The Peril of Alma Bridge Road

Brian Phan reports on thousands of dead California Newts (Taricha torosa) are counted every year by citizen scientists. Will the local government take action to stop the massacre? Illustrations by Kristen Burroughs and Connie Speer.

Illustration: Kristen Burroughs

On a cold January morning in central California, Merav Vonshak is bundled up in a neon yellow vest with a picture of a California newt and “Newt Patrol” written on the back. Vonshak takes out her phone, a sheet of laminated paper with columns of local animal footprints and along the side a ruler, and a small pocket knife. She’s ready to take a four-mile walk on one of the deadliest roads for animals in the world, here in the Santa Cruz mountains.

A few feet from her car on Alma Bridge Road, Vonshak scrapes a dried, flattened newt off the road. As she peels the newt off the pavement, it makes a sound like the unwrapping of a fresh Fruit Roll-Up. Vonshak throws the newt off the road so that it does not get recorded twice.

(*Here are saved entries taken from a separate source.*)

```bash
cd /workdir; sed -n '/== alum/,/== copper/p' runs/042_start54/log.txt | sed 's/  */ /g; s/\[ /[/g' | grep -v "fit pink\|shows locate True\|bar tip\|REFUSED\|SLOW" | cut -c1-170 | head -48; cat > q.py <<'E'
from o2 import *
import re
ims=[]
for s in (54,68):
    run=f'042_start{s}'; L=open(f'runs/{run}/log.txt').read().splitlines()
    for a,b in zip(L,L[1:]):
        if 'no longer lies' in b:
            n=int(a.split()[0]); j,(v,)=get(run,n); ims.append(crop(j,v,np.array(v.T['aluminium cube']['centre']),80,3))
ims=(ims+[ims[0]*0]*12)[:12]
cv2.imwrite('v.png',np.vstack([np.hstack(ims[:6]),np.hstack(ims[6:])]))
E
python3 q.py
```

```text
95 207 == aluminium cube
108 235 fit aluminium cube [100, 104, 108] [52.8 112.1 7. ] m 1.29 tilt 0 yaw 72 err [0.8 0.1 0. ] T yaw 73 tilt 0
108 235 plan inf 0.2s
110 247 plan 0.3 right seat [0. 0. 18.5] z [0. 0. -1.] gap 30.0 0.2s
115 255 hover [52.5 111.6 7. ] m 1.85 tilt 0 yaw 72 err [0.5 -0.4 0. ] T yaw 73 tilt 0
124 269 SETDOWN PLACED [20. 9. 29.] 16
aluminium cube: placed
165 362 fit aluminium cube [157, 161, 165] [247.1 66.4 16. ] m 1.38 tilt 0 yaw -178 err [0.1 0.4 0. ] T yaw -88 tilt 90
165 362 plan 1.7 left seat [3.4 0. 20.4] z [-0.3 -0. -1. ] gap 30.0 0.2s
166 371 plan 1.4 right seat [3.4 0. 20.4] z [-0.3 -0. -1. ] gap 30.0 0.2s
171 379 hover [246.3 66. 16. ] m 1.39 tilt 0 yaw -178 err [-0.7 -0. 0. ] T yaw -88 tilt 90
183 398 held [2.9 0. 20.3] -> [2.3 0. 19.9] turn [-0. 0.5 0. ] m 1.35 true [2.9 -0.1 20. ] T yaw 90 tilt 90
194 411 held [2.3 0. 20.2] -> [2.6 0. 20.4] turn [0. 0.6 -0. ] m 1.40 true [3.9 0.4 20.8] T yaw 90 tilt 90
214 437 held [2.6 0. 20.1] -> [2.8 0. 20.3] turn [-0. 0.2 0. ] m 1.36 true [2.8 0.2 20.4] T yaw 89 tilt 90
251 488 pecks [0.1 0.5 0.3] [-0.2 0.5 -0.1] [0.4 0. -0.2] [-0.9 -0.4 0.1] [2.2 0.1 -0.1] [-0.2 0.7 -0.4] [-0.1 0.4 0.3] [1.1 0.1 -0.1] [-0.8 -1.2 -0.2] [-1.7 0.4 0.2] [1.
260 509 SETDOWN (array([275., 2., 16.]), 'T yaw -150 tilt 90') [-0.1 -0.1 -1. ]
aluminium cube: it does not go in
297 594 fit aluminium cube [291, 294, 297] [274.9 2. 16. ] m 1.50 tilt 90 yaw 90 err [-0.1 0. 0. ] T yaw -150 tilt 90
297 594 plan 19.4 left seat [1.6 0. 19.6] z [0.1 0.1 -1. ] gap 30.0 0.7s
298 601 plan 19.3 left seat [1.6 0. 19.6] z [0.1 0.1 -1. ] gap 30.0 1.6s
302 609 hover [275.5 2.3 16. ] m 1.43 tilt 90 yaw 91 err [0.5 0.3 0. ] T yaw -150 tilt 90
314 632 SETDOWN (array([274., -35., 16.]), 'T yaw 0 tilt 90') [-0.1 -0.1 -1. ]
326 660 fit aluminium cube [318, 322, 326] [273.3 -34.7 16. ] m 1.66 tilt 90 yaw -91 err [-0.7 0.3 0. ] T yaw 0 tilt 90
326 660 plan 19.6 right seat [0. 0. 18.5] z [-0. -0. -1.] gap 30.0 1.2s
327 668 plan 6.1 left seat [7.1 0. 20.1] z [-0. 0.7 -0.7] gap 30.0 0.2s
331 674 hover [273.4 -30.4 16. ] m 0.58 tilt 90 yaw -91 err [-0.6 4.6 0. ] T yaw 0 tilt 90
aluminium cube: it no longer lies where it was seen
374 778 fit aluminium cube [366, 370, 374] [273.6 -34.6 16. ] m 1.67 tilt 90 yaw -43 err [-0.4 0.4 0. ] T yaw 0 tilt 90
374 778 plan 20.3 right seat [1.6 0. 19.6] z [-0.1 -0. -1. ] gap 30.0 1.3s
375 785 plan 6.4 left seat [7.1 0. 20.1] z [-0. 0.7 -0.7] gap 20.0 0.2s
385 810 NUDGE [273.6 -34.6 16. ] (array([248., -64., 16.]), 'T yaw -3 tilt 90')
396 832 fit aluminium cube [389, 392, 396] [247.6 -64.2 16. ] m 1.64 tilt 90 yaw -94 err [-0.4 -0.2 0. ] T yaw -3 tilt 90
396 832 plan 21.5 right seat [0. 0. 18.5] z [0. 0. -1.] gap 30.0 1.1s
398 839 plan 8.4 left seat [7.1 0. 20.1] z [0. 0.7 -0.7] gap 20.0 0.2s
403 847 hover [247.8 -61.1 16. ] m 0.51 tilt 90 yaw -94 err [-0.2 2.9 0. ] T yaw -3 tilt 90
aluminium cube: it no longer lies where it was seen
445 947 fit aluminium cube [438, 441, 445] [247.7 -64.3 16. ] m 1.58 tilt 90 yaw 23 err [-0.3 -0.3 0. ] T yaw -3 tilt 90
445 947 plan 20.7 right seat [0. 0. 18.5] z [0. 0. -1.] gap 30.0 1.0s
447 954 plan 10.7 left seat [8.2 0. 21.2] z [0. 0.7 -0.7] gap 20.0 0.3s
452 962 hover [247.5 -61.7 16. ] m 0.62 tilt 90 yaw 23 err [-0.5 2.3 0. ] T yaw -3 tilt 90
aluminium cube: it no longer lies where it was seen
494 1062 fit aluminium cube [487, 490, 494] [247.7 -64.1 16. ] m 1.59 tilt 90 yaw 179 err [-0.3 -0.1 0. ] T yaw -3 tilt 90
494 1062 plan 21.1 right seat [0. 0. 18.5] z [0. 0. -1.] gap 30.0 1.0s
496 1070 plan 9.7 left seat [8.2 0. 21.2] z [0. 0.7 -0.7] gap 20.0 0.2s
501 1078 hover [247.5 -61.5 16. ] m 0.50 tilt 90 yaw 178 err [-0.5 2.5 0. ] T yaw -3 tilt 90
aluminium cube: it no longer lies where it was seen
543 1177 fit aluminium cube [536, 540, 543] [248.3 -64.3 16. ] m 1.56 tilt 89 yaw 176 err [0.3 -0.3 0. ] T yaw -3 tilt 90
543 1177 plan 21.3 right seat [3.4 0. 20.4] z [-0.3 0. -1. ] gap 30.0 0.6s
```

“It’s not glamorous work, and I don’t love dead things, but it has to be done,” said Vonshak, an ecologist who runs the citizen scientist group Newt Patrol. She has made it her life’s mission to document the devastation of newts along this stretch of road.

The Alma Bridge Road surrounds Lexington Reservoir, a 338 acre human-made reservoir on Highway 17 Santa Clara County. Visitors to the reservoir enjoy nature through hiking trails, fishing, and boating. But the road is deadly for newts.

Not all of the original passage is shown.